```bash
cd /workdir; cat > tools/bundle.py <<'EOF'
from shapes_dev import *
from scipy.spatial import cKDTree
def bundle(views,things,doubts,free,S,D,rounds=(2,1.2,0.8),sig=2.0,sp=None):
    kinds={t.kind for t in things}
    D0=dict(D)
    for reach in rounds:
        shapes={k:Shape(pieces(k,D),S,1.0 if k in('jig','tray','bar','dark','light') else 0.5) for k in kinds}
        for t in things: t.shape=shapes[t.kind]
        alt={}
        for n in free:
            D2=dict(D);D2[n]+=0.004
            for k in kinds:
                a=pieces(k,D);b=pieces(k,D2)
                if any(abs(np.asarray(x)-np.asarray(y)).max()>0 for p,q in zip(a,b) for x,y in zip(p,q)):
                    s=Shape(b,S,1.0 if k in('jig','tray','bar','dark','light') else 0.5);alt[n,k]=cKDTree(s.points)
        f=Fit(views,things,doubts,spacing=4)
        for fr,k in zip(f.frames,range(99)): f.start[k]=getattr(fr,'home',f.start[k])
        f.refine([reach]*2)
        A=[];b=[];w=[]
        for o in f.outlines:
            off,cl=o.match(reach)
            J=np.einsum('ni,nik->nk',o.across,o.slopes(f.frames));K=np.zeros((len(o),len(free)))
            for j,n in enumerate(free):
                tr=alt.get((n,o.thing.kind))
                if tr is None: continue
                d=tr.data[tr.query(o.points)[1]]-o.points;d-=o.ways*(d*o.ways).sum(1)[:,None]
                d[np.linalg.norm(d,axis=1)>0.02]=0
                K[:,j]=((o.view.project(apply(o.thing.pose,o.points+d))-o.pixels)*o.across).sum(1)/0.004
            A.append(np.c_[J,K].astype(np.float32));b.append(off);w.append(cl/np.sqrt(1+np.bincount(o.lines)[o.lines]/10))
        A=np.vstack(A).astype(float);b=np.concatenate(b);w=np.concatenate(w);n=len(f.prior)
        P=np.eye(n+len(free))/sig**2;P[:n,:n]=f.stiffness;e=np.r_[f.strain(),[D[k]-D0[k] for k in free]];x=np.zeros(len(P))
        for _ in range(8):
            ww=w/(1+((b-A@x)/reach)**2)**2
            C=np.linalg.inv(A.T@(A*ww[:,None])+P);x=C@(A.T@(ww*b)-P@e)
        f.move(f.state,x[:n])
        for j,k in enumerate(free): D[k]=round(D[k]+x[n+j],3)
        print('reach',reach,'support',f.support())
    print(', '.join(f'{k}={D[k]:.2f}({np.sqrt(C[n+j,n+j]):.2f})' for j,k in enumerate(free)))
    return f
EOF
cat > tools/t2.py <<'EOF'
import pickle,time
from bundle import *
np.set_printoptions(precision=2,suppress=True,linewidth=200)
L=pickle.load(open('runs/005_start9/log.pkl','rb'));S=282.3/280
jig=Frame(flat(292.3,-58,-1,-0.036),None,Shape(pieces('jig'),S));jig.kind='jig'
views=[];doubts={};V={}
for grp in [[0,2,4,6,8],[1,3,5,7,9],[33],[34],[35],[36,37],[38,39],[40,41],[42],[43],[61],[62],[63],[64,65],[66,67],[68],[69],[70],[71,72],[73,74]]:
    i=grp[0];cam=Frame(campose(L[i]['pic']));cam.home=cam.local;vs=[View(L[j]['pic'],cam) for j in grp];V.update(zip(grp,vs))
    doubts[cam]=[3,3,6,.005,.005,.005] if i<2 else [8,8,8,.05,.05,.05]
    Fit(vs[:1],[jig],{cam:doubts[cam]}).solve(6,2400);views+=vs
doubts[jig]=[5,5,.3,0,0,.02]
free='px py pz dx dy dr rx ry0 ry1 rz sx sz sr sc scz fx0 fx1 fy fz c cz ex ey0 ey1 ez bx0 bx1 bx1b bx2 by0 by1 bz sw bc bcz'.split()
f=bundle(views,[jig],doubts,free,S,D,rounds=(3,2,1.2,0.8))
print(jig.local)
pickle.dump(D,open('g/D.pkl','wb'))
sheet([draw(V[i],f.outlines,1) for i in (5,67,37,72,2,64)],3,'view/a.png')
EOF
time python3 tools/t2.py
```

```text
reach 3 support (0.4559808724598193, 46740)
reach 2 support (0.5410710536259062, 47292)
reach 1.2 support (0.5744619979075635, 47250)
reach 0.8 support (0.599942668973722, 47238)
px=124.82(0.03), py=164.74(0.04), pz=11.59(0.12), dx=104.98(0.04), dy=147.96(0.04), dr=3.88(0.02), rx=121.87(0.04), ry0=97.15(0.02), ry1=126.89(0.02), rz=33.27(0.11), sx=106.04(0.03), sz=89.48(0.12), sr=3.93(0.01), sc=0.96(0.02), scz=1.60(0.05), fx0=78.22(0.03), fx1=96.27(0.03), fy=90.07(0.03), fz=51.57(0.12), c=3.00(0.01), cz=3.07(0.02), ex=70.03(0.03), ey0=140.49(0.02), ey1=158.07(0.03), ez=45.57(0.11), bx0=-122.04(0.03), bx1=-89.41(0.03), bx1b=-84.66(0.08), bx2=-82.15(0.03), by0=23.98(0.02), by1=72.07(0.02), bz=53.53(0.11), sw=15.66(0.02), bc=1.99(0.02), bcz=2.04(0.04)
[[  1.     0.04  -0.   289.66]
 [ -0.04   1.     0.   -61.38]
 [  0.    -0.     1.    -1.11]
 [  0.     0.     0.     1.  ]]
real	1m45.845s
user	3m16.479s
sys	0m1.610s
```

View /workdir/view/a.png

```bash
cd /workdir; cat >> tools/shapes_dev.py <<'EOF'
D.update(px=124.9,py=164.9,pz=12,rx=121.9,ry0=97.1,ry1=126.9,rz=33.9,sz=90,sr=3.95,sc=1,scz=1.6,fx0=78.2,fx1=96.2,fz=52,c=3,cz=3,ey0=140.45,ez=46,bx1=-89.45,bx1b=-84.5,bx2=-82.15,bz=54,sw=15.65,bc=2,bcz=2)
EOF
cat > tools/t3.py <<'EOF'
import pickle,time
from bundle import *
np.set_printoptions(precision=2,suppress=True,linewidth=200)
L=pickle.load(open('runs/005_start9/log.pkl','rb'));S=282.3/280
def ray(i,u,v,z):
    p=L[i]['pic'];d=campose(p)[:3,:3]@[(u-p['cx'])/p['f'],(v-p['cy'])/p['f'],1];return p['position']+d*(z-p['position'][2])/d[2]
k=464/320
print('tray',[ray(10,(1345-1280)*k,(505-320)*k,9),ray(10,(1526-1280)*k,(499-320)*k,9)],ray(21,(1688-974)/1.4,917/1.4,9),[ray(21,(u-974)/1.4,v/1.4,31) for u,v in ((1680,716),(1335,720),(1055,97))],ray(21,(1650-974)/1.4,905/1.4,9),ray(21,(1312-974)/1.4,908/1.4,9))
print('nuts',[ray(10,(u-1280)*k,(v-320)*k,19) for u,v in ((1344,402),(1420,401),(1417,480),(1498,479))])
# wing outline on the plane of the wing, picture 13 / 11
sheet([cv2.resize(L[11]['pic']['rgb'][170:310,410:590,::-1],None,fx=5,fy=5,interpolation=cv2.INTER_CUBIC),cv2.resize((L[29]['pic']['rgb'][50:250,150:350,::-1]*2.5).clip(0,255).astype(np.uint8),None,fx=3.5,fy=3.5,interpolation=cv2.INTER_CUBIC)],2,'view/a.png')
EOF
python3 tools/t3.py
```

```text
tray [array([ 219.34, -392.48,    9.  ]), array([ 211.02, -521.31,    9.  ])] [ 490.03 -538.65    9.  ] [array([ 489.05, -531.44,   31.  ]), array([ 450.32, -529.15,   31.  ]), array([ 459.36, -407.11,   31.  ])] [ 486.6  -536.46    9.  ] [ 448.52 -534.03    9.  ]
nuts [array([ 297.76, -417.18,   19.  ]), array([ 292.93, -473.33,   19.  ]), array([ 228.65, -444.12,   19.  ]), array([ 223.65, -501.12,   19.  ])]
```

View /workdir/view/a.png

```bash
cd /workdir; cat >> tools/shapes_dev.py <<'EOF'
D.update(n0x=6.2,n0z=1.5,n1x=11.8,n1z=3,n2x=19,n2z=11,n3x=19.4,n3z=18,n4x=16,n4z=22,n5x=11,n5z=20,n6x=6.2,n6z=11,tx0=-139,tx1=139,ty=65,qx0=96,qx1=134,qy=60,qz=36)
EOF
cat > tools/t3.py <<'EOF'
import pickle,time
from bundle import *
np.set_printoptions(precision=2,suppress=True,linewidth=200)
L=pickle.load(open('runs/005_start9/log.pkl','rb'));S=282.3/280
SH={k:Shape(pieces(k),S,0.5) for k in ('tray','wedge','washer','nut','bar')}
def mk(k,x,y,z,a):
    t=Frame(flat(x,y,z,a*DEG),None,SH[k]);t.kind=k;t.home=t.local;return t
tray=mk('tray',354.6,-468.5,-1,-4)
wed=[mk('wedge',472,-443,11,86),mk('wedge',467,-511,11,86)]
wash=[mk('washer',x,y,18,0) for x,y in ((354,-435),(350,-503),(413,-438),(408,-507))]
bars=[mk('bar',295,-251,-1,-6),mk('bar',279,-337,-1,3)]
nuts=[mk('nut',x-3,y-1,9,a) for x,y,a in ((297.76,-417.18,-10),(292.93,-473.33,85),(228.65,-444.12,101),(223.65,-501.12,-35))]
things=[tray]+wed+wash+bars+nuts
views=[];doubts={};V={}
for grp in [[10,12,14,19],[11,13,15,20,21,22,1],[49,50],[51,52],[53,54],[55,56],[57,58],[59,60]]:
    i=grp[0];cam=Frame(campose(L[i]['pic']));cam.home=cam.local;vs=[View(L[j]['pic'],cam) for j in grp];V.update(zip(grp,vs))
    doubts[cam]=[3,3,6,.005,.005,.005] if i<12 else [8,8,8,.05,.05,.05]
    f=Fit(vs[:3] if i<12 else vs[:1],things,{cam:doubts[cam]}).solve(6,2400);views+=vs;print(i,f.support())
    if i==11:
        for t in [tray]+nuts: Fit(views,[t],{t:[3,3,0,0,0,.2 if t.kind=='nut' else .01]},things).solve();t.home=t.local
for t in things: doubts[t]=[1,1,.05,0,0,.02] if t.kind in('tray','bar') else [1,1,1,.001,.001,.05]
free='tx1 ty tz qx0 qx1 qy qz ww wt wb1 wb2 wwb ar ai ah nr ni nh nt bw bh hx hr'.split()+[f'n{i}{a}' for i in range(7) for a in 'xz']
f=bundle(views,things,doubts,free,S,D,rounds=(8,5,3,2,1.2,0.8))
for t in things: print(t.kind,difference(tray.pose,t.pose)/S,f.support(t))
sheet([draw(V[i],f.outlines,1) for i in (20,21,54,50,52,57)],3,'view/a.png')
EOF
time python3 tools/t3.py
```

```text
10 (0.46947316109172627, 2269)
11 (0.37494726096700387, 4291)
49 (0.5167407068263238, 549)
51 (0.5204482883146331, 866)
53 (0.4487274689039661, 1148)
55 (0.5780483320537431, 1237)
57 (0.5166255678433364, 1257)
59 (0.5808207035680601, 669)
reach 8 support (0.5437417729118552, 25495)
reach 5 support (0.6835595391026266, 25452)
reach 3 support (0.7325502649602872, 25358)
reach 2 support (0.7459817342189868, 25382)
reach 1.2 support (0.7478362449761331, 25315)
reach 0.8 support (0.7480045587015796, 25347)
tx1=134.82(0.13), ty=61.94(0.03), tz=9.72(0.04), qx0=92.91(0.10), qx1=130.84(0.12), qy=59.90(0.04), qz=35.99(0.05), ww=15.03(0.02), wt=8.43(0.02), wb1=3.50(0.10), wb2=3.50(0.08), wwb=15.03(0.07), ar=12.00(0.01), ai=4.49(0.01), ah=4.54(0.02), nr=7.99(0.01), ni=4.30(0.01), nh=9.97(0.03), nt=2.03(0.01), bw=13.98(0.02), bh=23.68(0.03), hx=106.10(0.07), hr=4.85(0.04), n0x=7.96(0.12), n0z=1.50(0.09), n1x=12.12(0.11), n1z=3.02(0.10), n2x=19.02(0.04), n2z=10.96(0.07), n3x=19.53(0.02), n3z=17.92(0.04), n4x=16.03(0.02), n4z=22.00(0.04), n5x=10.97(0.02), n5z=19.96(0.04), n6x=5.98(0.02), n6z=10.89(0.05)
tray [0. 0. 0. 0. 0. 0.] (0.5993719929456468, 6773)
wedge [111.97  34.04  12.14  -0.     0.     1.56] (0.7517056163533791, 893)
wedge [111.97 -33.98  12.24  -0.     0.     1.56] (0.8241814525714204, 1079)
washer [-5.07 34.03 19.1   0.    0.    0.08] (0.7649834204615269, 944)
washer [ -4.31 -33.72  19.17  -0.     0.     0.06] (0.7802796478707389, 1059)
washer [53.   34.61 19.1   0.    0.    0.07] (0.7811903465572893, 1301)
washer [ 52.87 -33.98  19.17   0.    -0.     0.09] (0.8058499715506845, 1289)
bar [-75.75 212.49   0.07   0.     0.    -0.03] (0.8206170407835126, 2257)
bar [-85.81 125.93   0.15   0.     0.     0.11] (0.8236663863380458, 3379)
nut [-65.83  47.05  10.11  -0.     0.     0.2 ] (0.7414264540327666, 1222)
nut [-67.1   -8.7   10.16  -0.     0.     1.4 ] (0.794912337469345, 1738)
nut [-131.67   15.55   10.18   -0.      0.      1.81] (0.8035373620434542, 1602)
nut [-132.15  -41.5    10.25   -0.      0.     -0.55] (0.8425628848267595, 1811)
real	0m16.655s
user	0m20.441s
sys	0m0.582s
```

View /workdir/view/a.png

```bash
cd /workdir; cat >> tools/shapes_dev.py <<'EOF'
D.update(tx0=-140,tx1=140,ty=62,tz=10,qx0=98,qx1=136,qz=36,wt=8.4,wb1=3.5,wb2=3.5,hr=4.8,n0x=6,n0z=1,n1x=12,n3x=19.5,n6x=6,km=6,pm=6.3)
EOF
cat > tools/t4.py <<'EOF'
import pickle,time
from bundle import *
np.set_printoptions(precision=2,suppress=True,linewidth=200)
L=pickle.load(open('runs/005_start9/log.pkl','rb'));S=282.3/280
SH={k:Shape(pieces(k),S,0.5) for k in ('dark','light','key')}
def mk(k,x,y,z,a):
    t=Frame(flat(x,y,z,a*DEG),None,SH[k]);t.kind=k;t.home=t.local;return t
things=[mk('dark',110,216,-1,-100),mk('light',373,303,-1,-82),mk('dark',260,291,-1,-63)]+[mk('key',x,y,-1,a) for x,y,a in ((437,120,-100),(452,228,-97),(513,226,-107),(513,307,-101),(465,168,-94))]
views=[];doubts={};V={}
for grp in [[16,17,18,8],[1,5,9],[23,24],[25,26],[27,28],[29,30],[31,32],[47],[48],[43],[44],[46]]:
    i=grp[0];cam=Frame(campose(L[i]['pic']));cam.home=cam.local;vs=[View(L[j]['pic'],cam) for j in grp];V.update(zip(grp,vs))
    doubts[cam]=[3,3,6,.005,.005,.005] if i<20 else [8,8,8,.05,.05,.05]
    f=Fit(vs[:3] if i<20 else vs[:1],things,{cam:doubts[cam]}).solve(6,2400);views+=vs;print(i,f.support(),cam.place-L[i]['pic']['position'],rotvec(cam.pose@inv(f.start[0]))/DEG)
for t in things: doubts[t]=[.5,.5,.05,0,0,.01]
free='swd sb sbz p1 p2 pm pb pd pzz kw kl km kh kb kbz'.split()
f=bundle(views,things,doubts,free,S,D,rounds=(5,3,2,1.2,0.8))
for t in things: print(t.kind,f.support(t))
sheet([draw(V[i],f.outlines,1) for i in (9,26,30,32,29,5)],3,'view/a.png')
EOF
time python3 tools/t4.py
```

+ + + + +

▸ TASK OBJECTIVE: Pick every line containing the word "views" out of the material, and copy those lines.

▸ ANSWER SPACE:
def bundle(views,things,doubts,free,S,D,rounds=(2,1.2,0.8),sig=2.0,sp=None):
        f=Fit(views,things,doubts,spacing=4)
views=[];doubts={};V={}
    Fit(vs[:1],[jig],{cam:doubts[cam]}).solve(6,2400);views+=vs
f=bundle(views,[jig],doubts,free,S,D,rounds=(3,2,1.2,0.8))
views=[];doubts={};V={}
    f=Fit(vs[:3] if i<12 else vs[:1],things,{cam:doubts[cam]}).solve(6,2400);views+=vs;print(i,f.support())
        for t in [tray]+nuts: Fit(views,[t],{t:[3,3,0,0,0,.2 if t.kind=='nut' else .01]},things).solve();t.home=t.local
f=bundle(views,things,doubts,free,S,D,rounds=(8,5,3,2,1.2,0.8))
views=[];doubts={};V={}
    f=Fit(vs[:3] if i<20 else vs[:1],things,{cam:doubts[cam]}).solve(6,2400);views+=vs;print(i,f.support(),cam.place-L[i]['pic']['position'],rotvec(cam.pose@inv(f.start[0]))/DEG)
f=bundle(views,things,doubts,free,S,D,rounds=(5,3,2,1.2,0.8))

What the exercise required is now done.